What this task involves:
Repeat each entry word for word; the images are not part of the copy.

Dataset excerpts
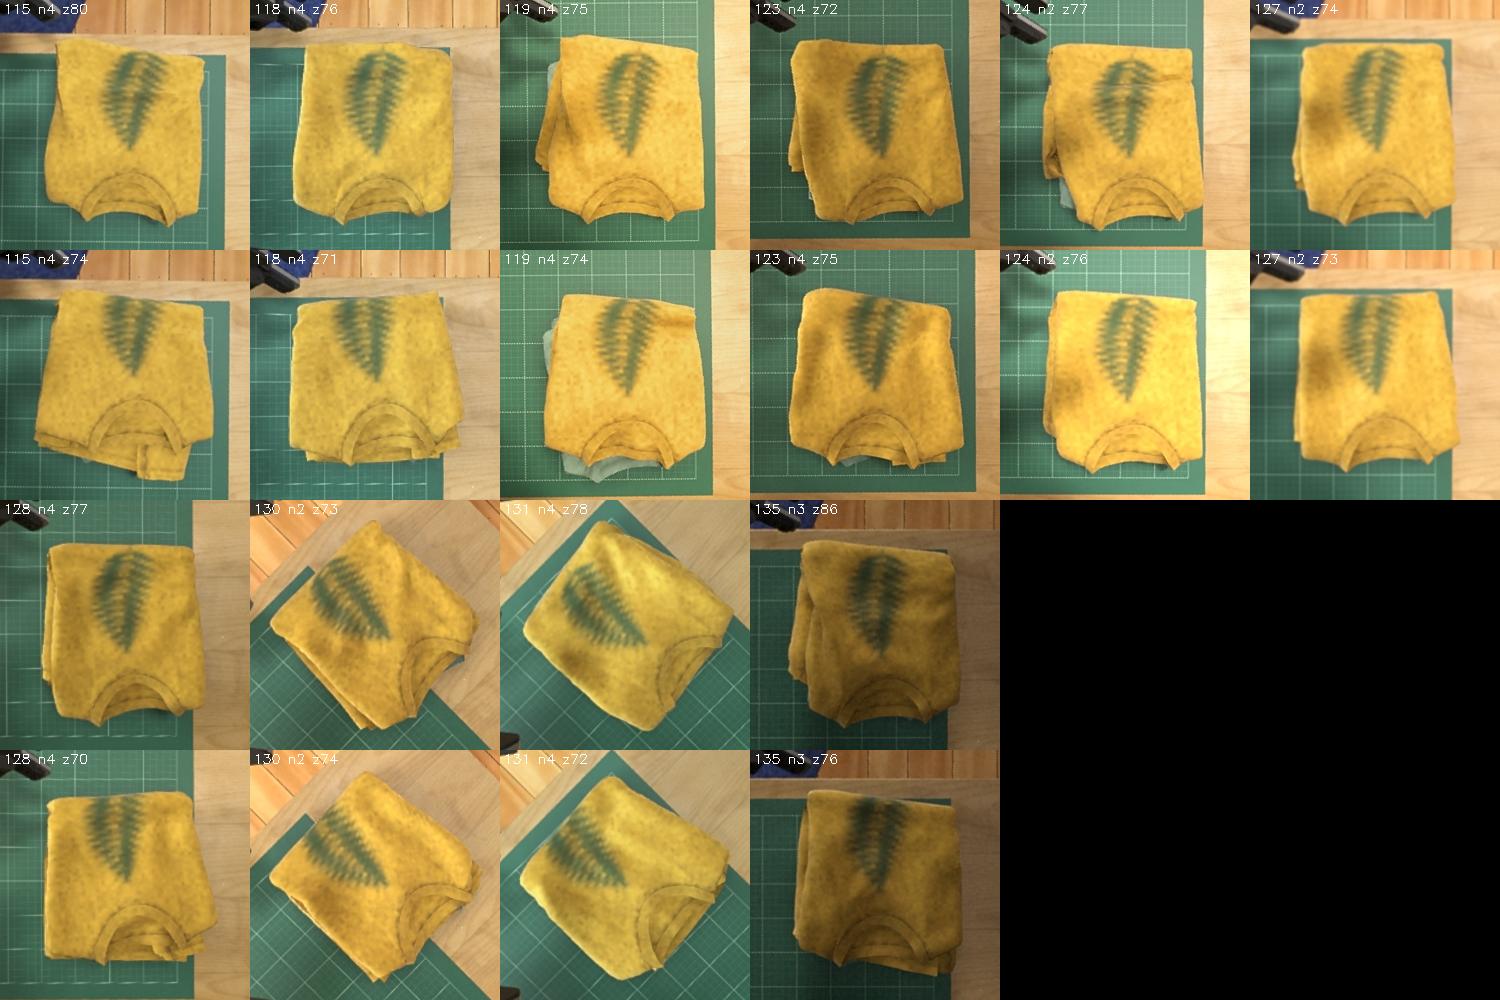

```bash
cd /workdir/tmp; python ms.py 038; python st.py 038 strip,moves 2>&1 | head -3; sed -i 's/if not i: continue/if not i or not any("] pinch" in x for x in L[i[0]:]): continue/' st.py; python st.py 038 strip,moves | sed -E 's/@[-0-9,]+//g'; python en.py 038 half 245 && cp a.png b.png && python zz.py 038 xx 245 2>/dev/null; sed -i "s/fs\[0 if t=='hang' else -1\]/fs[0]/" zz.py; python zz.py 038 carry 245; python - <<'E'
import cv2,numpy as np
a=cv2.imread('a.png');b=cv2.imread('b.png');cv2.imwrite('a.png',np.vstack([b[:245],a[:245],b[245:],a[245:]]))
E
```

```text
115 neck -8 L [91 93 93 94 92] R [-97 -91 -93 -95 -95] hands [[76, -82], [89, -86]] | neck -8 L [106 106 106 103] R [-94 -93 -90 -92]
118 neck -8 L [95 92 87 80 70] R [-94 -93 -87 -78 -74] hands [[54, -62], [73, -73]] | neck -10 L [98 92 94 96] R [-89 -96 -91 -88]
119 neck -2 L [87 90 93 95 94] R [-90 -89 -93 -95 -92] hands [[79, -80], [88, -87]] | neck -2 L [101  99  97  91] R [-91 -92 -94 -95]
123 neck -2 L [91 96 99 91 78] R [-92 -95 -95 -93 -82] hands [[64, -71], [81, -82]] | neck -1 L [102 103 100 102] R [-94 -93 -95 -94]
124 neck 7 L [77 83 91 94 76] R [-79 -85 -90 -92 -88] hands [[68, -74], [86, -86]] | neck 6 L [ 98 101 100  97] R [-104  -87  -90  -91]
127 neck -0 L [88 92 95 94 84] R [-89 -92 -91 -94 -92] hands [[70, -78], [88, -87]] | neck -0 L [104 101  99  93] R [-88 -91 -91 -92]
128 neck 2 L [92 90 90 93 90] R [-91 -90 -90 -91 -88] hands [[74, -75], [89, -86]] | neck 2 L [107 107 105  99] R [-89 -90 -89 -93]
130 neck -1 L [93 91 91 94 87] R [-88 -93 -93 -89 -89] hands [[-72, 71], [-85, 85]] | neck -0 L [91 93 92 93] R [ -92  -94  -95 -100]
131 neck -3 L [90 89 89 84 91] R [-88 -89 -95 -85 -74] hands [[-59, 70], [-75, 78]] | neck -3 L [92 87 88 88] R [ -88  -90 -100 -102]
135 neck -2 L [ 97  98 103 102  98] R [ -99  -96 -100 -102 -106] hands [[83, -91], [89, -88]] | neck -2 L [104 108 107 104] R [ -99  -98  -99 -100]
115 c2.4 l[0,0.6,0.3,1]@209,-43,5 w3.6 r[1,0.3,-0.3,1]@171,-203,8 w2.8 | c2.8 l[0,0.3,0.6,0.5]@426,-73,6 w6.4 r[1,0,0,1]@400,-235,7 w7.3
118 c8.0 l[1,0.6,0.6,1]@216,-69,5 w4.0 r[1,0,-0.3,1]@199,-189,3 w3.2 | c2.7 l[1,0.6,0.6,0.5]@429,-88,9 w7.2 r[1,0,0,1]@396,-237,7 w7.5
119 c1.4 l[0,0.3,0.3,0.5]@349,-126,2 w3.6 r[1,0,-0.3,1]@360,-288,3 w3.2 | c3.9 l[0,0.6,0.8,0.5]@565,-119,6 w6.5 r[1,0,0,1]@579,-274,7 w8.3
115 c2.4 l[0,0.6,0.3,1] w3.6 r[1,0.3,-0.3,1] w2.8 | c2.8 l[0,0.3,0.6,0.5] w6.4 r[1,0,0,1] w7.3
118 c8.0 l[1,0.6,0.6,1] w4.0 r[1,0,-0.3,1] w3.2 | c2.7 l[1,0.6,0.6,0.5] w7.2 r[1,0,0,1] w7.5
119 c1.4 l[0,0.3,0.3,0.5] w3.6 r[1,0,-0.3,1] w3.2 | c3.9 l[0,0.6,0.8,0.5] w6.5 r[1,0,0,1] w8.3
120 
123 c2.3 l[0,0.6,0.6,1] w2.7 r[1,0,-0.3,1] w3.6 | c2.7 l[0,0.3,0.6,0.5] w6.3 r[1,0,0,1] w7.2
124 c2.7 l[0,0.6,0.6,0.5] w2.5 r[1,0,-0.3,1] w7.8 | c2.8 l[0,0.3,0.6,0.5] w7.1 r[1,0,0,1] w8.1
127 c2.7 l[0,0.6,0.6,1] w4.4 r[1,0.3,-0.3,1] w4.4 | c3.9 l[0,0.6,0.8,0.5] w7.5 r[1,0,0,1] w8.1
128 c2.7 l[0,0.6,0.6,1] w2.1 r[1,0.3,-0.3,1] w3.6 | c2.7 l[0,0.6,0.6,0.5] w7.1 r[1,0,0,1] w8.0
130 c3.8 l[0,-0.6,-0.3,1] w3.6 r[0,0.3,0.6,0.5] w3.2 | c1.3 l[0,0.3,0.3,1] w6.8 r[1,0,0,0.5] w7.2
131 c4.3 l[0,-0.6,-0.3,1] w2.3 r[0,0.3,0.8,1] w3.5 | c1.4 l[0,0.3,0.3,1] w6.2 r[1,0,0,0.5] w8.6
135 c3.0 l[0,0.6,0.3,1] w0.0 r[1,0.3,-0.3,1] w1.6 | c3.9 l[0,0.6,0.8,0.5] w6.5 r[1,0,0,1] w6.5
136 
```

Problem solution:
```bash
cd /workdir/tmp; python ms.py 038; python st.py 038 strip,moves 2>&1 | head -3; sed -i 's/if not i: continue/if not i or not any("] pinch" in x for x in L[i[0]:]): continue/' st.py; python st.py 038 strip,moves | sed -E 's/@[-0-9,]+//g'; python en.py 038 half 245 && cp a.png b.png && python zz.py 038 xx 245 2>/dev/null; sed -i "s/fs\[0 if t=='hang' else -1\]/fs[0]/" zz.py; python zz.py 038 carry 245; python - <<'E'
import cv2,numpy as np
a=cv2.imread('a.png');b=cv2.imread('b.png');cv2.imwrite('a.png',np.vstack([b[:245],a[:245],b[245:],a[245:]]))
E
```

```text
115 neck -8 L [91 93 93 94 92] R [-97 -91 -93 -95 -95] hands [[76, -82], [89, -86]] | neck -8 L [106 106 106 103] R [-94 -93 -90 -92]
118 neck -8 L [95 92 87 80 70] R [-94 -93 -87 -78 -74] hands [[54, -62], [73, -73]] | neck -10 L [98 92 94 96] R [-89 -96 -91 -88]
119 neck -2 L [87 90 93 95 94] R [-90 -89 -93 -95 -92] hands [[79, -80], [88, -87]] | neck -2 L [101  99  97  91] R [-91 -92 -94 -95]
123 neck -2 L [91 96 99 91 78] R [-92 -95 -95 -93 -82] hands [[64, -71], [81, -82]] | neck -1 L [102 103 100 102] R [-94 -93 -95 -94]
124 neck 7 L [77 83 91 94 76] R [-79 -85 -90 -92 -88] hands [[68, -74], [86, -86]] | neck 6 L [ 98 101 100  97] R [-104  -87  -90  -91]
127 neck -0 L [88 92 95 94 84] R [-89 -92 -91 -94 -92] hands [[70, -78], [88, -87]] | neck -0 L [104 101  99  93] R [-88 -91 -91 -92]
128 neck 2 L [92 90 90 93 90] R [-91 -90 -90 -91 -88] hands [[74, -75], [89, -86]] | neck 2 L [107 107 105  99] R [-89 -90 -89 -93]
130 neck -1 L [93 91 91 94 87] R [-88 -93 -93 -89 -89] hands [[-72, 71], [-85, 85]] | neck -0 L [91 93 92 93] R [ -92  -94  -95 -100]
131 neck -3 L [90 89 89 84 91] R [-88 -89 -95 -85 -74] hands [[-59, 70], [-75, 78]] | neck -3 L [92 87 88 88] R [ -88  -90 -100 -102]
135 neck -2 L [ 97  98 103 102  98] R [ -99  -96 -100 -102 -106] hands [[83, -91], [89, -88]] | neck -2 L [104 108 107 104] R [ -99  -98  -99 -100]
115 c2.4 l[0,0.6,0.3,1]@209,-43,5 w3.6 r[1,0.3,-0.3,1]@171,-203,8 w2.8 | c2.8 l[0,0.3,0.6,0.5]@426,-73,6 w6.4 r[1,0,0,1]@400,-235,7 w7.3
118 c8.0 l[1,0.6,0.6,1]@216,-69,5 w4.0 r[1,0,-0.3,1]@199,-189,3 w3.2 | c2.7 l[1,0.6,0.6,0.5]@429,-88,9 w7.2 r[1,0,0,1]@396,-237,7 w7.5
119 c1.4 l[0,0.3,0.3,0.5]@349,-126,2 w3.6 r[1,0,-0.3,1]@360,-288,3 w3.2 | c3.9 l[0,0.6,0.8,0.5]@565,-119,6 w6.5 r[1,0,0,1]@579,-274,7 w8.3
115 c2.4 l[0,0.6,0.3,1] w3.6 r[1,0.3,-0.3,1] w2.8 | c2.8 l[0,0.3,0.6,0.5] w6.4 r[1,0,0,1] w7.3
118 c8.0 l[1,0.6,0.6,1] w4.0 r[1,0,-0.3,1] w3.2 | c2.7 l[1,0.6,0.6,0.5] w7.2 r[1,0,0,1] w7.5
119 c1.4 l[0,0.3,0.3,0.5] w3.6 r[1,0,-0.3,1] w3.2 | c3.9 l[0,0.6,0.8,0.5] w6.5 r[1,0,0,1] w8.3
120 
123 c2.3 l[0,0.6,0.6,1] w2.7 r[1,0,-0.3,1] w3.6 | c2.7 l[0,0.3,0.6,0.5] w6.3 r[1,0,0,1] w7.2
124 c2.7 l[0,0.6,0.6,0.5] w2.5 r[1,0,-0.3,1] w7.8 | c2.8 l[0,0.3,0.6,0.5] w7.1 r[1,0,0,1] w8.1
127 c2.7 l[0,0.6,0.6,1] w4.4 r[1,0.3,-0.3,1] w4.4 | c3.9 l[0,0.6,0.8,0.5] w7.5 r[1,0,0,1] w8.1
128 c2.7 l[0,0.6,0.6,1] w2.1 r[1,0.3,-0.3,1] w3.6 | c2.7 l[0,0.6,0.6,0.5] w7.1 r[1,0,0,1] w8.0
130 c3.8 l[0,-0.6,-0.3,1] w3.6 r[0,0.3,0.6,0.5] w3.2 | c1.3 l[0,0.3,0.3,1] w6.8 r[1,0,0,0.5] w7.2
131 c4.3 l[0,-0.6,-0.3,1] w2.3 r[0,0.3,0.8,1] w3.5 | c1.4 l[0,0.3,0.3,1] w6.2 r[1,0,0,0.5] w8.6
135 c3.0 l[0,0.6,0.3,1] w0.0 r[1,0.3,-0.3,1] w1.6 | c3.9 l[0,0.6,0.8,0.5] w6.5 r[1,0,0,1] w6.5
136 
```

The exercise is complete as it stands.